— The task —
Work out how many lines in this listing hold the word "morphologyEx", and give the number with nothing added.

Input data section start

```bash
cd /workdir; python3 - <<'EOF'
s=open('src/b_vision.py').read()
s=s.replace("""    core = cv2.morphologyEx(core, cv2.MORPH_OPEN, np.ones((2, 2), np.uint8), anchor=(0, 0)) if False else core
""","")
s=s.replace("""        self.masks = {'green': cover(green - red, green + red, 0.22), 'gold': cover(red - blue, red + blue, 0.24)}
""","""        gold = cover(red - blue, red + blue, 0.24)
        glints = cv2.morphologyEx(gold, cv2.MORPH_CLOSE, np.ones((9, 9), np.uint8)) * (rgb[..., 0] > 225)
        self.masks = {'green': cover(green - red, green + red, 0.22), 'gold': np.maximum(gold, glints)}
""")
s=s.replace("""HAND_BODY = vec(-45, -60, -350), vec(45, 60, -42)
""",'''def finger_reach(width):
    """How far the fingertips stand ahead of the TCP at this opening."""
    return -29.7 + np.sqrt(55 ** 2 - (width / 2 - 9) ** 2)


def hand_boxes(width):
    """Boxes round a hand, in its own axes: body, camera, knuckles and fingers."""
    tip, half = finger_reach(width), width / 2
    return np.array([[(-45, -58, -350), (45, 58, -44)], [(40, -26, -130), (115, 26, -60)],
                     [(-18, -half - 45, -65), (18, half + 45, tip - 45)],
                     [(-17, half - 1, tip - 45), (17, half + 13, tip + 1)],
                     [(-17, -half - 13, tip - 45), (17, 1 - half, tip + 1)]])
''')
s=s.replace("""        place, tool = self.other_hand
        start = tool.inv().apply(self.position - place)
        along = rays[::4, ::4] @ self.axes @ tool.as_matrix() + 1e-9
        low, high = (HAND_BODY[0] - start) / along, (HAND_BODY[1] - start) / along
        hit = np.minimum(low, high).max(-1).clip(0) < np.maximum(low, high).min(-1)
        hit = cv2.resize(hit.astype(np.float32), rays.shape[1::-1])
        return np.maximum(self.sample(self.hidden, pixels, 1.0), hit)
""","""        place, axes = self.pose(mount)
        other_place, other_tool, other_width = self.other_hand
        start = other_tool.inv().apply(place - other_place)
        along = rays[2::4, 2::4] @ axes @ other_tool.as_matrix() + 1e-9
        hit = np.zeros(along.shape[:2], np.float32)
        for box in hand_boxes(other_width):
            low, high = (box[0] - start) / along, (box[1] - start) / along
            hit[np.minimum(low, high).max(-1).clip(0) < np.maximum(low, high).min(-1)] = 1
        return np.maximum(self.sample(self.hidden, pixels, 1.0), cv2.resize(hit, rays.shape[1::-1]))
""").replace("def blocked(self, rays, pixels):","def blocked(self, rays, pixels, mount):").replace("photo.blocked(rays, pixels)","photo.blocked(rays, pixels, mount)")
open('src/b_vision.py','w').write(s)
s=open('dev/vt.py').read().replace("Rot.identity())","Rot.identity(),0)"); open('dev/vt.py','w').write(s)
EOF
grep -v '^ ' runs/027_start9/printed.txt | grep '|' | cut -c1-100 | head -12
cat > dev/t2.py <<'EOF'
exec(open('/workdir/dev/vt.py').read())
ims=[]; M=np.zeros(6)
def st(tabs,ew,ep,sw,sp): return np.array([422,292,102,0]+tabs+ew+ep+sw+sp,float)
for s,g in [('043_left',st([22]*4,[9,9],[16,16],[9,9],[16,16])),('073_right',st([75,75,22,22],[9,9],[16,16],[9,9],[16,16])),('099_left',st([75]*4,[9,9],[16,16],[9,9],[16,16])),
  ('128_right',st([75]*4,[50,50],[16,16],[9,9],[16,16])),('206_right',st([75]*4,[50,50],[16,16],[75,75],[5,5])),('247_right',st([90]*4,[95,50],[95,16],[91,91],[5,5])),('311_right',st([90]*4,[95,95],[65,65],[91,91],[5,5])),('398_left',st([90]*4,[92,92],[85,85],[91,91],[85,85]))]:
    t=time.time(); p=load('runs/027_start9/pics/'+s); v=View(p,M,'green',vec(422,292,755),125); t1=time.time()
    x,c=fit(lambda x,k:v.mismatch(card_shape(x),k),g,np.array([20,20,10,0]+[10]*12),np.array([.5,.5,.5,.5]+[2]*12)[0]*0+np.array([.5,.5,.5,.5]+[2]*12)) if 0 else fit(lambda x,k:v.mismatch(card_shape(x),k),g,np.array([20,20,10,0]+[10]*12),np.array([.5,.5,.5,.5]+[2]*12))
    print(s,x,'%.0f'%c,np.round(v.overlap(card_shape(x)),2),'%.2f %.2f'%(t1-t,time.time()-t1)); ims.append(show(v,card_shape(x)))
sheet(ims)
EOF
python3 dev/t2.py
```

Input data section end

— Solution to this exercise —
2